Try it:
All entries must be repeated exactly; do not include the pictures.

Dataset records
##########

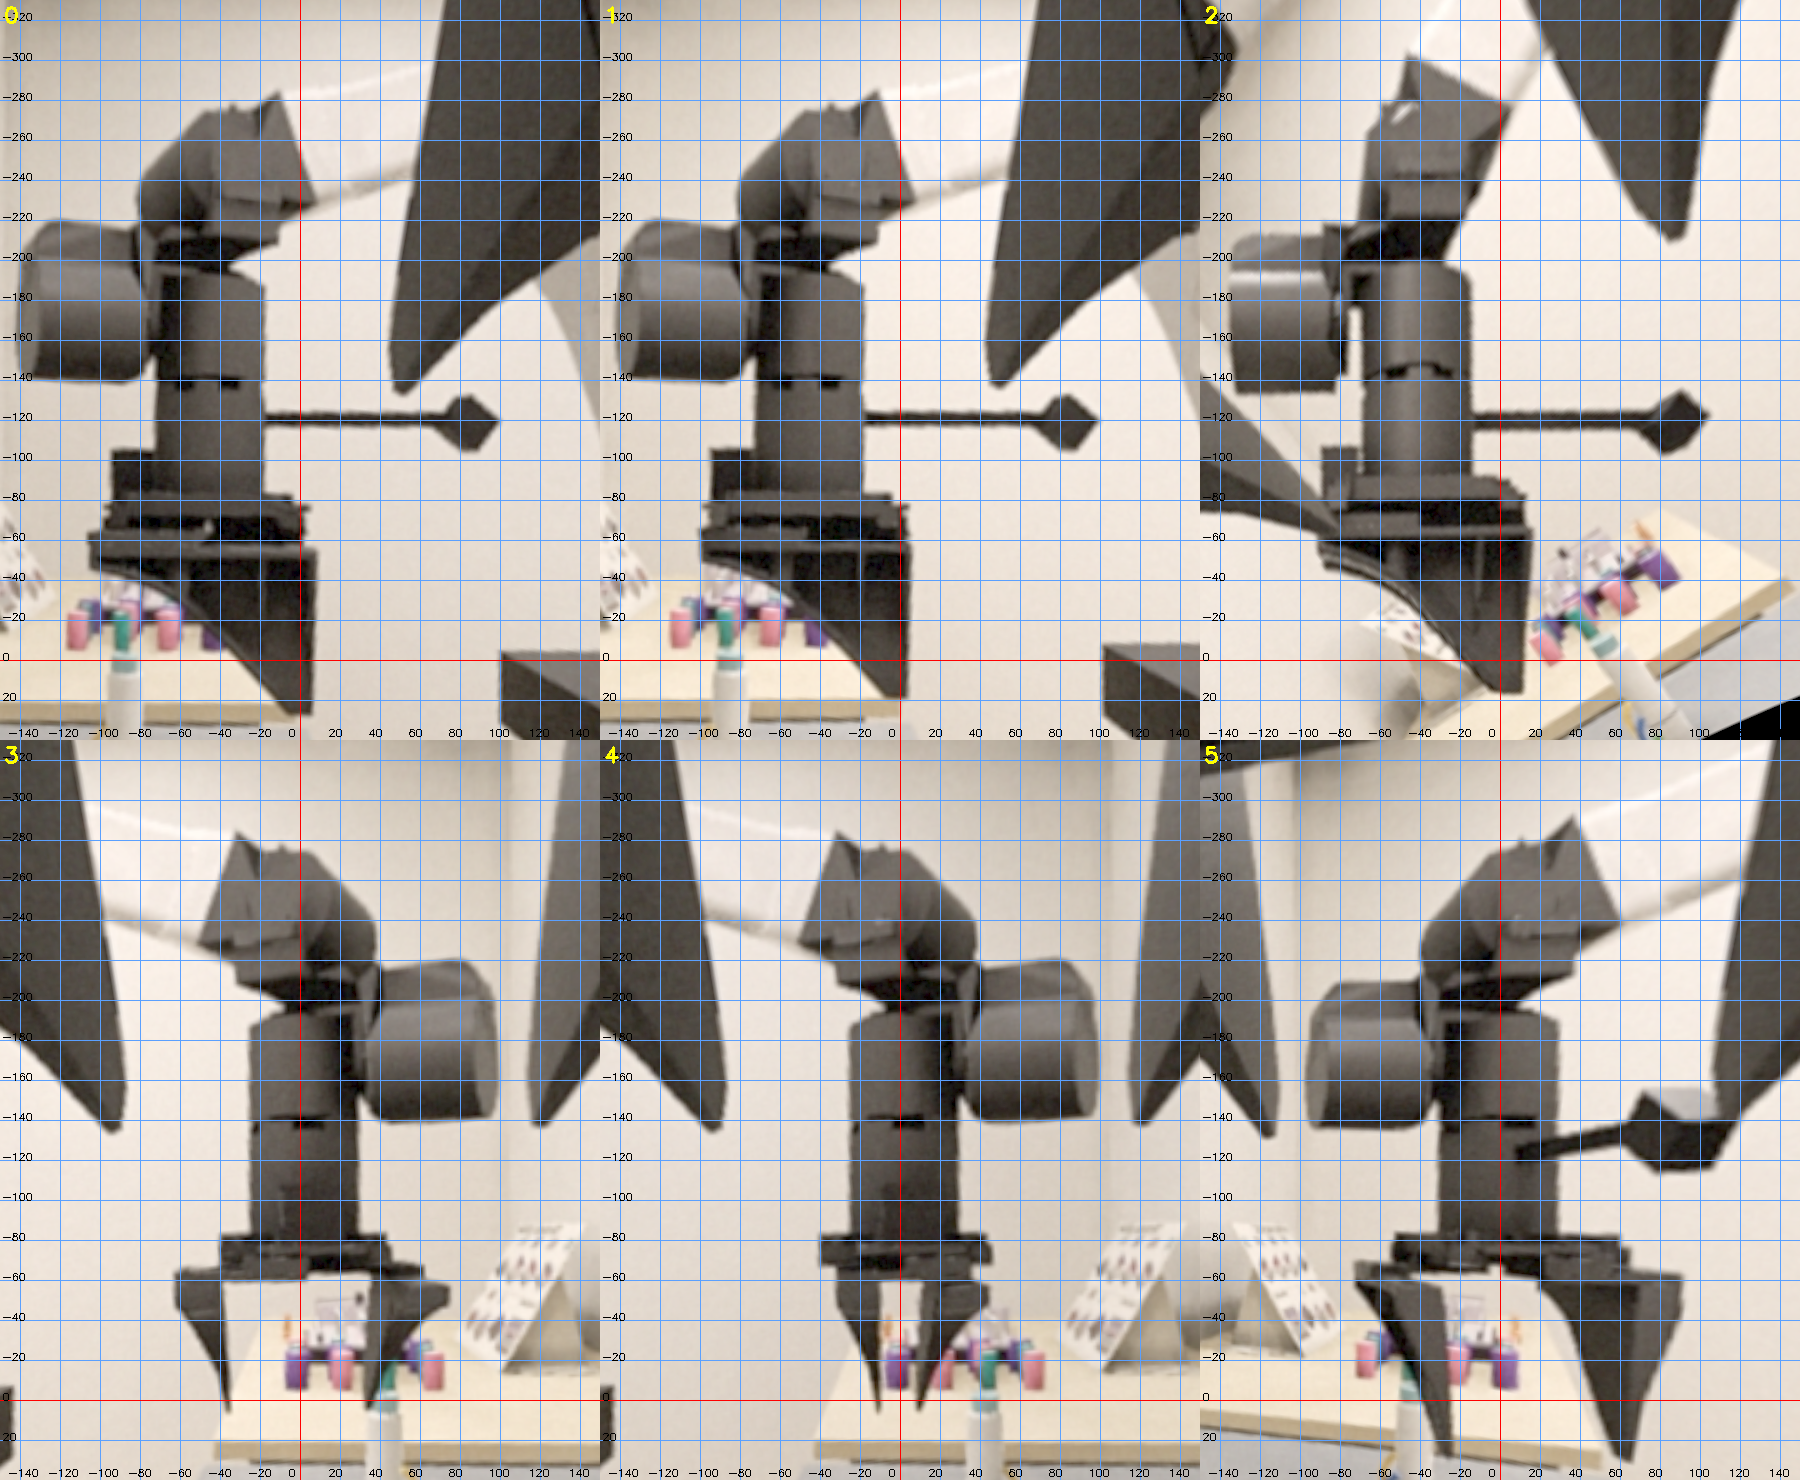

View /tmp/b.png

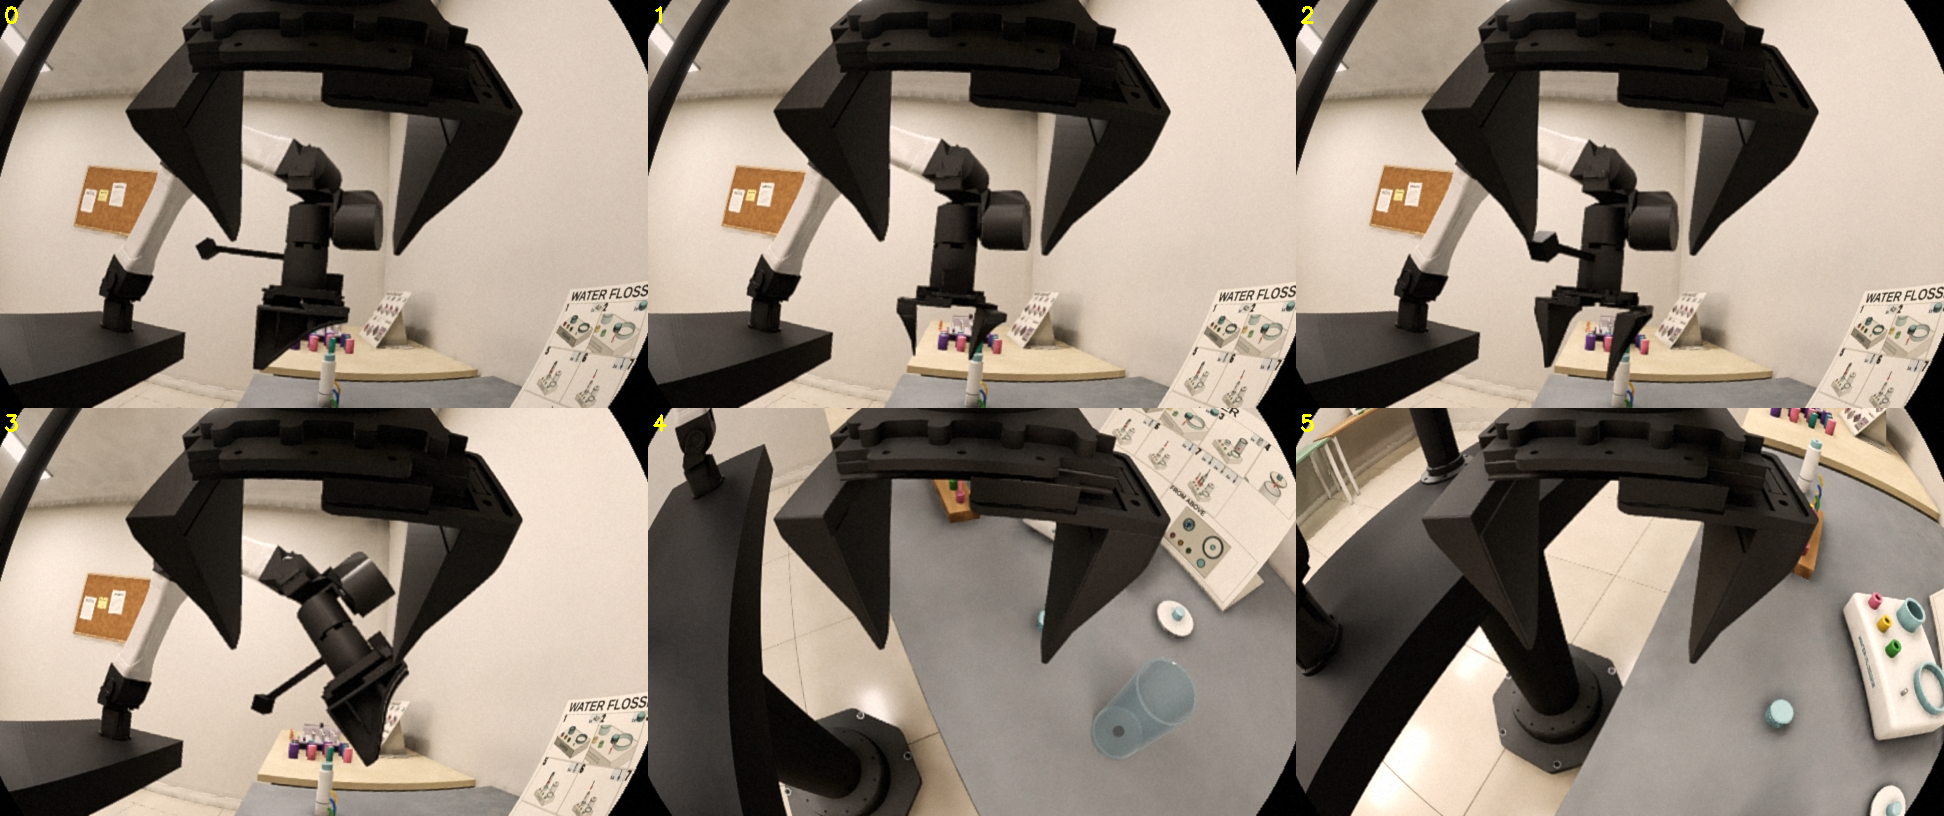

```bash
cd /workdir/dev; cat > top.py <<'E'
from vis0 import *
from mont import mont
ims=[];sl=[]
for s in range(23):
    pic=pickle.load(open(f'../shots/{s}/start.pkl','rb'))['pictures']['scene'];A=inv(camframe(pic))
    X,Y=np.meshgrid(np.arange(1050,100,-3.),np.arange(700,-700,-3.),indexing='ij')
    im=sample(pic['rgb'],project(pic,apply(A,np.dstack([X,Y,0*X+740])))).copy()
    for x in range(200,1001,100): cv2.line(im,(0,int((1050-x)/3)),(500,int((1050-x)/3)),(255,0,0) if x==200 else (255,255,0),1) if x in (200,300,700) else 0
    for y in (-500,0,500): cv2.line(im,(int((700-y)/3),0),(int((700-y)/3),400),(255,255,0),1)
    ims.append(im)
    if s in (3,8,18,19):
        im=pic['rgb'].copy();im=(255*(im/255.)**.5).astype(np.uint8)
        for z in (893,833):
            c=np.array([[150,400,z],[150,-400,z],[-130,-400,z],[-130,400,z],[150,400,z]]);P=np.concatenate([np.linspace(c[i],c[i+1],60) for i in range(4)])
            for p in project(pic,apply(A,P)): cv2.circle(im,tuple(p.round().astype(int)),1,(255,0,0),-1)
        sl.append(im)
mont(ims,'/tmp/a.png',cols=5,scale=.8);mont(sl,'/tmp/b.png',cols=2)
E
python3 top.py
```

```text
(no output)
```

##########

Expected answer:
View /tmp/b.png


```bash
cd /workdir/dev; cat > top.py <<'E'
from vis0 import *
from mont import mont
ims=[];sl=[]
for s in range(23):
    pic=pickle.load(open(f'../shots/{s}/start.pkl','rb'))['pictures']['scene'];A=inv(camframe(pic))
    X,Y=np.meshgrid(np.arange(1050,100,-3.),np.arange(700,-700,-3.),indexing='ij')
    im=sample(pic['rgb'],project(pic,apply(A,np.dstack([X,Y,0*X+740])))).copy()
    for x in range(200,1001,100): cv2.line(im,(0,int((1050-x)/3)),(500,int((1050-x)/3)),(255,0,0) if x==200 else (255,255,0),1) if x in (200,300,700) else 0
    for y in (-500,0,500): cv2.line(im,(int((700-y)/3),0),(int((700-y)/3),400),(255,255,0),1)
    ims.append(im)
    if s in (3,8,18,19):
        im=pic['rgb'].copy();im=(255*(im/255.)**.5).astype(np.uint8)
        for z in (893,833):
            c=np.array([[150,400,z],[150,-400,z],[-130,-400,z],[-130,400,z],[150,400,z]]);P=np.concatenate([np.linspace(c[i],c[i+1],60) for i in range(4)])
            for p in project(pic,apply(A,P)): cv2.circle(im,tuple(p.round().astype(int)),1,(255,0,0),-1)
        sl.append(im)
mont(ims,'/tmp/a.png',cols=5,scale=.8);mont(sl,'/tmp/b.png',cols=2)
E
python3 top.py
```

```text
(no output)
```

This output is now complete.